The war in Ukraine, however, marks a watershed. The increase in arms purchases by Western countries may well induce Swiss companies to be more exacting towards certain problematic countries. “The need to do business at any cost will be less pronounced within the sector,” Social Democratic Party parliamentarian Pierre-Alain Fridez said in an interview with Le Temps.

‘Good offices and good business’

But this is not enough to reassure Swiss anti-militarists. “The question is not whether a new scandal will erupt but when. The experience of recent years has shown that, despite all the controls put in place, Swiss weapons still wind up in war zones”, said Green Party parliamentarian Fabien Fivaz.

With each new disclosure, Switzerland’s image suffers another blow. The trade-off is just not worth it, in Fivaz’s eyes. “By exporting weapons of a value of several hundred million francs, we are feeding the global war effort. Switzerland pursues a dual policy of good offices and good business. I understand that this looks bad abroad.”

The industry’s defenders take a much more pragmatic view. “We already have much more stringent regulations than most other European countries. Tightening this legislation further would only penalize our industry. If we don’t sell these weapons, others will do it for us,” concluded Swissmem’s Philippe Cordonier.

For many centuries, Switzerland exported only mercenaries and no weapons – it was only after the First World War that an exportable war materials industry emerged in Switzerland.  

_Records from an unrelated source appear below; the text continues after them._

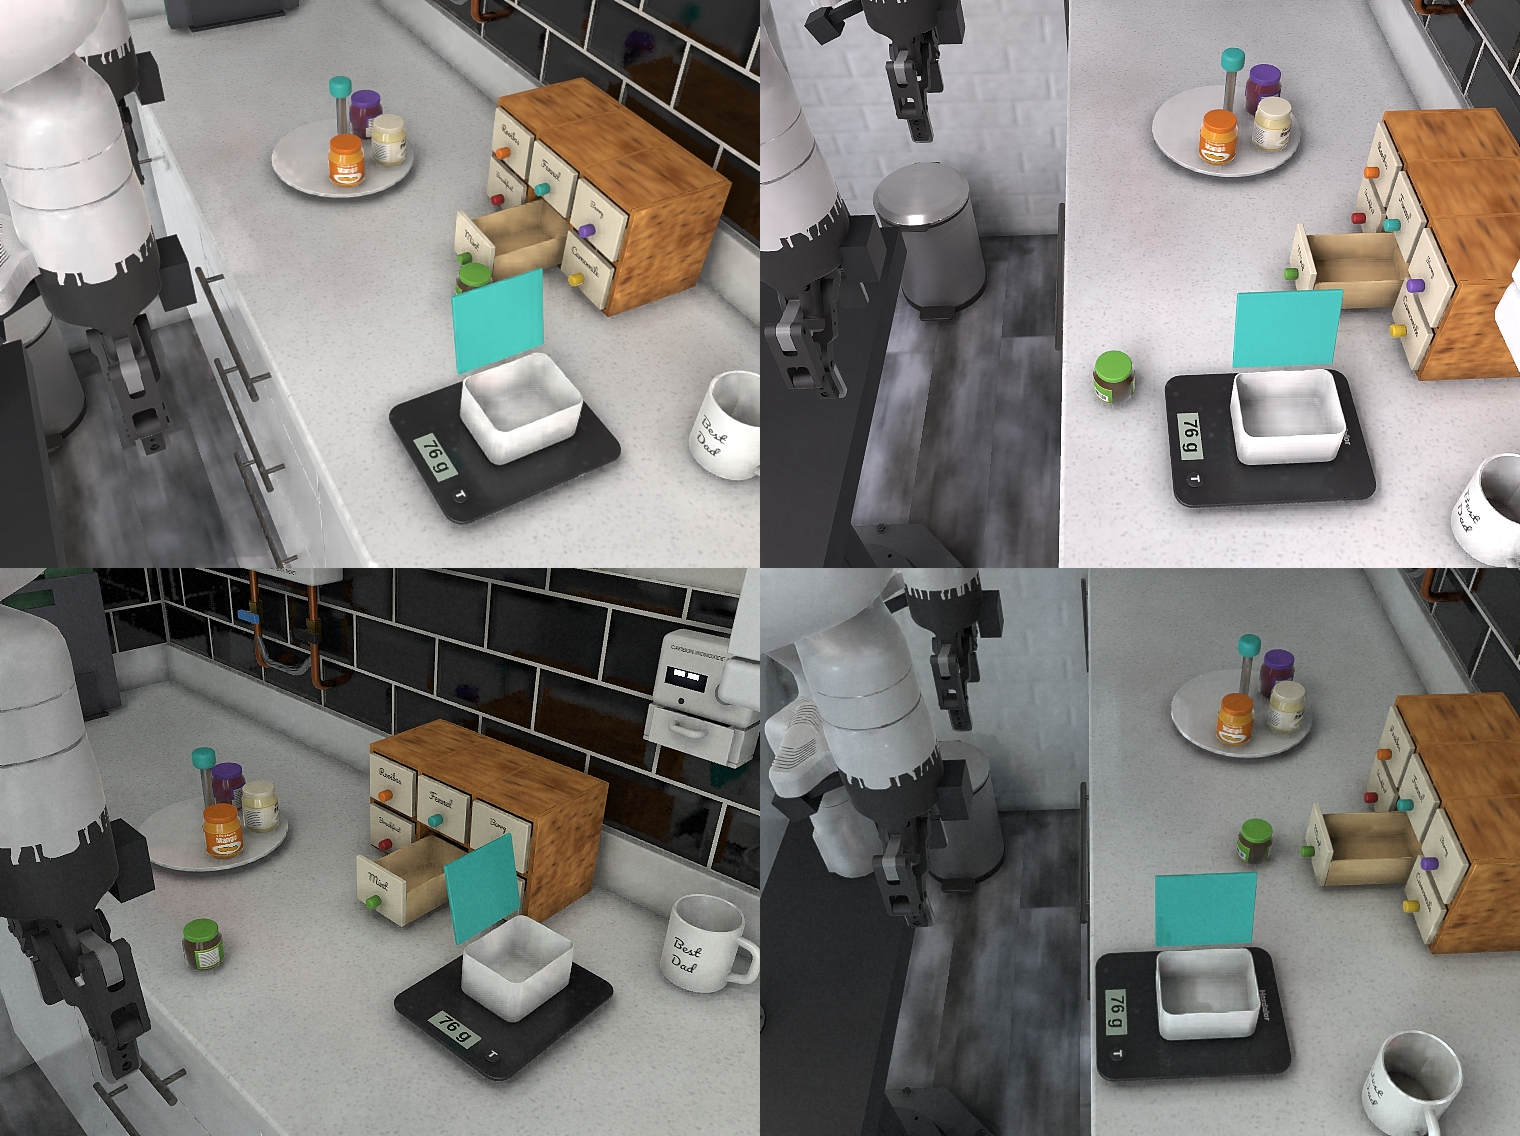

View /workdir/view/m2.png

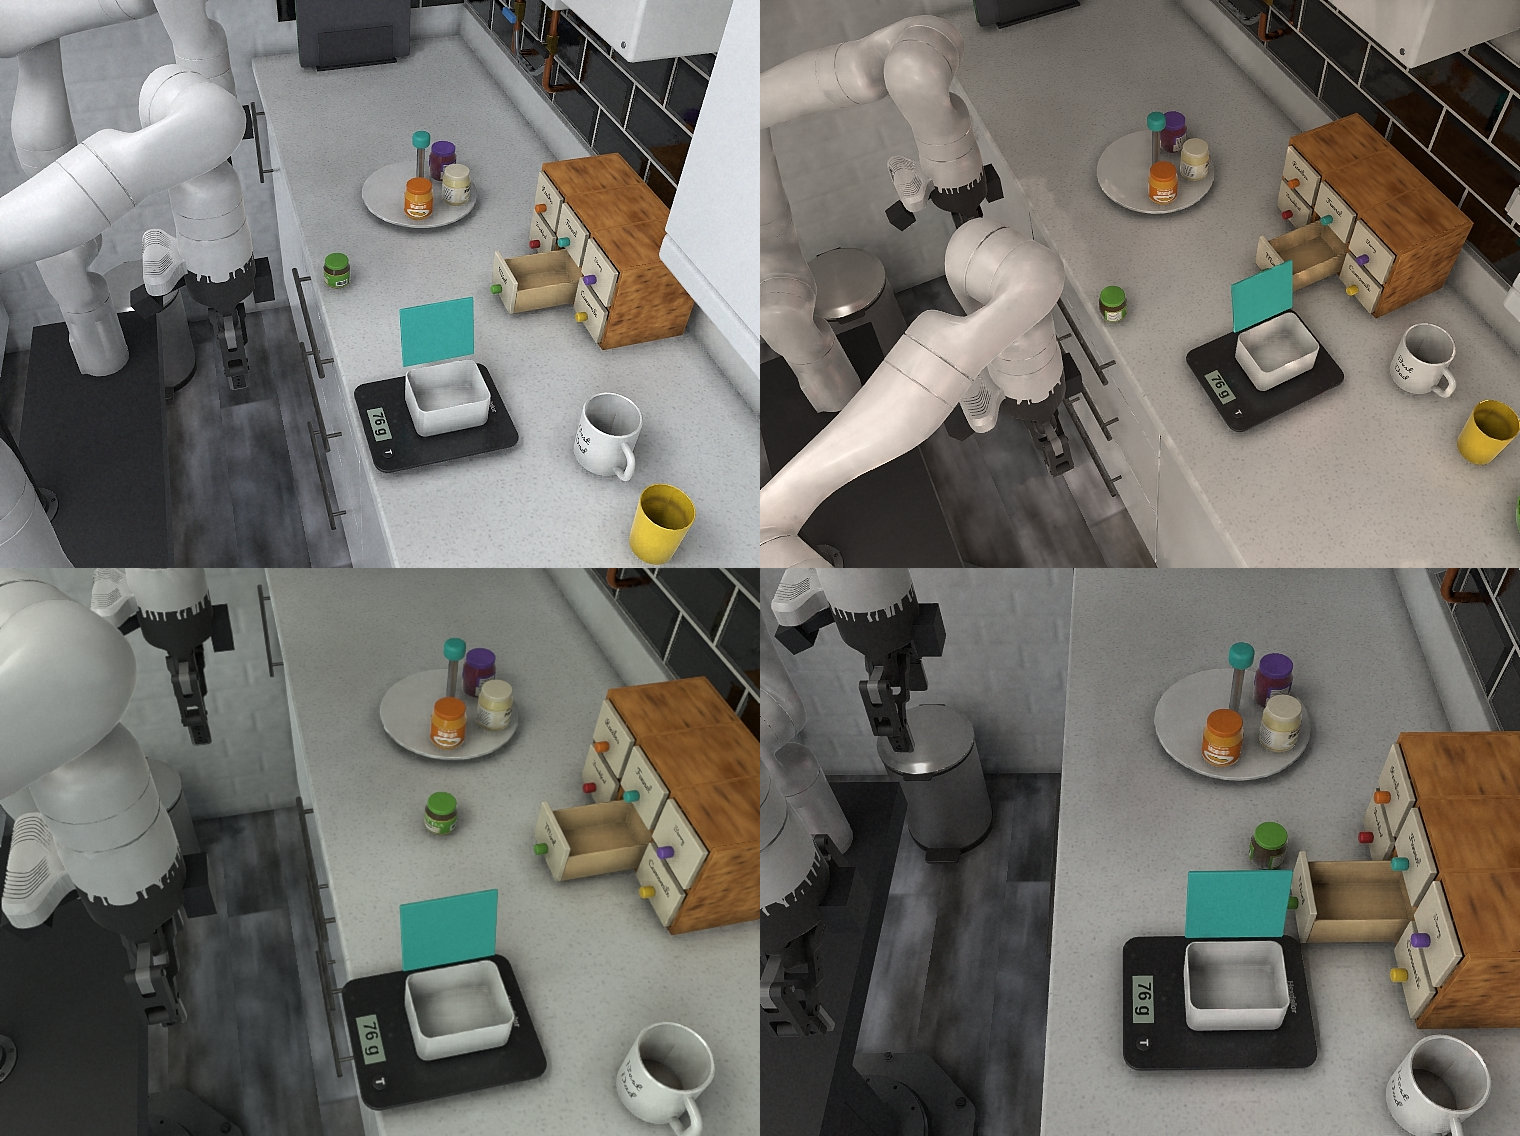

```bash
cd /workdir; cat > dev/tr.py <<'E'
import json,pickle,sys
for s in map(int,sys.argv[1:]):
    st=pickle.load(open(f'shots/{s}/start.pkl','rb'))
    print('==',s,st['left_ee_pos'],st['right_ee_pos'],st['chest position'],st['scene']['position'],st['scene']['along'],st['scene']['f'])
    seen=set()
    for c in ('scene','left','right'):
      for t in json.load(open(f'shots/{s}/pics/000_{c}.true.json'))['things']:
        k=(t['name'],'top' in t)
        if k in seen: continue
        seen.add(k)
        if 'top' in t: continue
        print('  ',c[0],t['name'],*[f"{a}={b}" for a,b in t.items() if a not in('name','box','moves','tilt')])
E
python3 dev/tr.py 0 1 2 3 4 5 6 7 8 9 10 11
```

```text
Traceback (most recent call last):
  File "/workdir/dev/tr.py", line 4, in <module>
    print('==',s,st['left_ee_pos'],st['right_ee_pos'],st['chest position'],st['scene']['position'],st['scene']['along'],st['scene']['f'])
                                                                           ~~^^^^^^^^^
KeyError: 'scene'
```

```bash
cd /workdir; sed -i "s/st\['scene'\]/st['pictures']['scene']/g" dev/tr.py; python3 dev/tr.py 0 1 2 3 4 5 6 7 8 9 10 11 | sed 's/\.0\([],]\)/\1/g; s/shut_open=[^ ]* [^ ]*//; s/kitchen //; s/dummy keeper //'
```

The Hague Agreement of 1907 prohibited neutral states from exporting state-produced weapons, but this did not apply to the private sector. In addition, it stipulated that no deliveries should be made unilaterally to a warring party. From this, Switzerland developed a neutrality position of balance: in the then newly founded League of Nations, it advocated rearmament for Germany and, at the same time, disarmament for the Allies. With the result that German arms manufacturers settled in Switzerland in order to circumvent the Allied arms control regulations. During the Second World War, Switzerland tried to sell more war material to the Germans in order to compensate for the imbalance compared to its arms exports to Allies.  

During the Cold War, this balance doctrine came under pressure, and Switzerland supplied primarily to the western part of the divided world. Its customers included not only flawless democracies but also military dictatorships. Despite widespread criticism, the official, bourgeois Switzerland stood behind the arms industry: a reduction in arms production was seen as a weakening of defence readiness – very much in the spirit of the Cold War. There was no contradiction with neutrality, on the contrary: the rash disregard of a nation for arms deliveries was seen as non-neutral.  

This rhetoric disappeared with the Cold War and gave way to liberal economic arguments that feared too much regulation. This with the support of the population: initiatives that wanted to ban the export of war material altogether in 1997 and 2009 always provided important corrective measures, but were never adopted.  

This section was added in March 2023.